CUANDO LOS PERROS LADRAN

Cuando venga la lluvia tendrá sus cuernos vueltos hacia abajo. Todos veremos en la luna un balde en actitud de verter agua, así como cuando a uno lo mandan a regar las lechugas que crecen en el patio de la casa. Con sólo mirar la luna, escuchar el canto de los treiles predecía el momento exacto en que caerían gruesos goterones sobre la tierra. Cuando faltaban éstas señales esperaba que el volcán se pusiera un cucurucho. Ahora hay una calma chicha que embriaga con un tufo áspero y caliente. Tanto calor no es bueno. El último terremoto que recuerdo fue hace cuarenta años atrás. También en aquellos días el sopor y la virulencia de la sequía causó muchas perdidas.

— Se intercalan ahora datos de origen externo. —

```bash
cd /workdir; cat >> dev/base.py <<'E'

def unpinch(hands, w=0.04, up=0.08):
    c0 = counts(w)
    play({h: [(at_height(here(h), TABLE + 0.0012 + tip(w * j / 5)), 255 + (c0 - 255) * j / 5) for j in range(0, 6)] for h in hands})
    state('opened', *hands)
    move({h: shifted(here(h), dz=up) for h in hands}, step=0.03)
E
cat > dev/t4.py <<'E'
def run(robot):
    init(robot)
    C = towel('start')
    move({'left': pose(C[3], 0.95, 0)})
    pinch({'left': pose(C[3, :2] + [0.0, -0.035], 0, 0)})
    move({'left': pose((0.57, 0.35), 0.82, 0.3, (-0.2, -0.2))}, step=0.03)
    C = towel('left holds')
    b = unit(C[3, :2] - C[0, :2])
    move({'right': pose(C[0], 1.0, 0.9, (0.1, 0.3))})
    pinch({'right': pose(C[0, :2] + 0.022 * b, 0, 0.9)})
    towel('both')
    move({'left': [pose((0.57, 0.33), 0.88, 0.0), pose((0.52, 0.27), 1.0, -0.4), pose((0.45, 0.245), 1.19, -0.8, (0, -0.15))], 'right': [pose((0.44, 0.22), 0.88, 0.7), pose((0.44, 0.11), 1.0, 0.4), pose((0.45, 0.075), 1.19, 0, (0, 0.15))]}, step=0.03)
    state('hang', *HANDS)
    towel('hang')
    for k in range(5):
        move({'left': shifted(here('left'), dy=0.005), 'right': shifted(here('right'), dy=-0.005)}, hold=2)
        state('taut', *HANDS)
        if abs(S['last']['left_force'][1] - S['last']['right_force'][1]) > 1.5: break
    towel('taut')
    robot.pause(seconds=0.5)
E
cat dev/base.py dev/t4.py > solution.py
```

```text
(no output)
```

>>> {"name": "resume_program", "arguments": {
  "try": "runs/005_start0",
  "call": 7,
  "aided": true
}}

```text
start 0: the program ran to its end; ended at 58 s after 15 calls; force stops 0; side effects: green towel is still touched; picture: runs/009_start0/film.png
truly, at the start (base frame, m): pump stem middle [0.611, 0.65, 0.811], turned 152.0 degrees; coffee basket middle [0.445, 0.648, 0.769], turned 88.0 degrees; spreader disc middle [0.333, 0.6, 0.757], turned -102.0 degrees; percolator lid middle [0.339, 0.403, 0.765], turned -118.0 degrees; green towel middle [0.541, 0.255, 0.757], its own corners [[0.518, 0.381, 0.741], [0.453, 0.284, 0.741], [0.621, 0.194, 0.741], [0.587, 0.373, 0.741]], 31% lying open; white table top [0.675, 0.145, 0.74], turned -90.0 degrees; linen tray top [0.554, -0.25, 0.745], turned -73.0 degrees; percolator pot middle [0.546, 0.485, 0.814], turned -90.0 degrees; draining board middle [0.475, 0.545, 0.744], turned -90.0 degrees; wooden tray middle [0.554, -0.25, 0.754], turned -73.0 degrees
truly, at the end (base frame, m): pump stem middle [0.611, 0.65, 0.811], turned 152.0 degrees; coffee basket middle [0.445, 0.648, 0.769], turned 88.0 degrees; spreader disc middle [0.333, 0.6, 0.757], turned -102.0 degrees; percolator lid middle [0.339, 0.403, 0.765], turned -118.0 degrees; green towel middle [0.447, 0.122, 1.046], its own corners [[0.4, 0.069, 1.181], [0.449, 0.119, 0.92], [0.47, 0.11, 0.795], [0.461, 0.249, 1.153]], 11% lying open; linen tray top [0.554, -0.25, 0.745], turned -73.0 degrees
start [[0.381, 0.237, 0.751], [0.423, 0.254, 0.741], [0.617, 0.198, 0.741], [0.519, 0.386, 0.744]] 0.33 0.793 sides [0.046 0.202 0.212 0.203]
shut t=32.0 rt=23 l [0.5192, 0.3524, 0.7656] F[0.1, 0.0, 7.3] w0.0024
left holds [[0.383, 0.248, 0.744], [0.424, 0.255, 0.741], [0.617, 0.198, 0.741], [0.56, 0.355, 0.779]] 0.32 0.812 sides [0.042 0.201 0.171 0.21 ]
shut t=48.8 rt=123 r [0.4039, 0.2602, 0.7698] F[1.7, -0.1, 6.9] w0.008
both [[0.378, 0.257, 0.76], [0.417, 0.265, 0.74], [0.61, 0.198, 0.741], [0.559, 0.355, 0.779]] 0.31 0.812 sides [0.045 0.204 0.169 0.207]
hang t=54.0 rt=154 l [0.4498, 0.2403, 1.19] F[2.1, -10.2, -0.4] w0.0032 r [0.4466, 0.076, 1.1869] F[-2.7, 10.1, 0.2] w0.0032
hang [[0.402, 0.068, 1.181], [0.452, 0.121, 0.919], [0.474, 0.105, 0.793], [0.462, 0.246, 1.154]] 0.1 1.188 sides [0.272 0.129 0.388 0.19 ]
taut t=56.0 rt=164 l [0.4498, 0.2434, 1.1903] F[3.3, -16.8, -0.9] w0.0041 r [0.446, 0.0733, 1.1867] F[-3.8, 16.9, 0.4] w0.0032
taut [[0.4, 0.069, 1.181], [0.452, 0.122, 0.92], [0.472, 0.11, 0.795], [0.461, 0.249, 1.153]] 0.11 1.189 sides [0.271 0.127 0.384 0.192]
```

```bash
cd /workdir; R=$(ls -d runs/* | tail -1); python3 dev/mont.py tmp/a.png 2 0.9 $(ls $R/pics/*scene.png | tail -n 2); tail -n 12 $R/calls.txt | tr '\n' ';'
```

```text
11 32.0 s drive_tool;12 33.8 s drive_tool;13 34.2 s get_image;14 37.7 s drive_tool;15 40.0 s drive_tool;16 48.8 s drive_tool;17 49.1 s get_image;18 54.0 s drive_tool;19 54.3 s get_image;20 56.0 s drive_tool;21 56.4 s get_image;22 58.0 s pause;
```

Los pozos quedaron tuertos. Hubo que llevar la ropa al río y con la poca grasa de los animales mortecinos se fabricaron jabones. El frescor del agua se conservaba en tinajas de barro. A los niños de entonces le crecía la barriga y los ancianos terminaron botando los pocos dientes que tenían. Por costumbre todos los domingos jugaban a la pelota los de aquí con de allá. En eso se entretenía mi padre. Hasta que vino el día en que la tierra comenzó a ondular como una culebra, formando grandes olas que parecía que iban a engurrírselo todo. El arco de doblaba como una brizna de pasto. Cayeron al suelo y nadie pudo moverse con otro ritmo que no fuera el de la tierra. Se escucharon grandes explosiones en las cordillera que humeaban a las cuatro de la tarde de azul y lejanías. "Sálvanos señor... es el fin del mundo", dijeron. Cerraron los ojos esperando lo peor.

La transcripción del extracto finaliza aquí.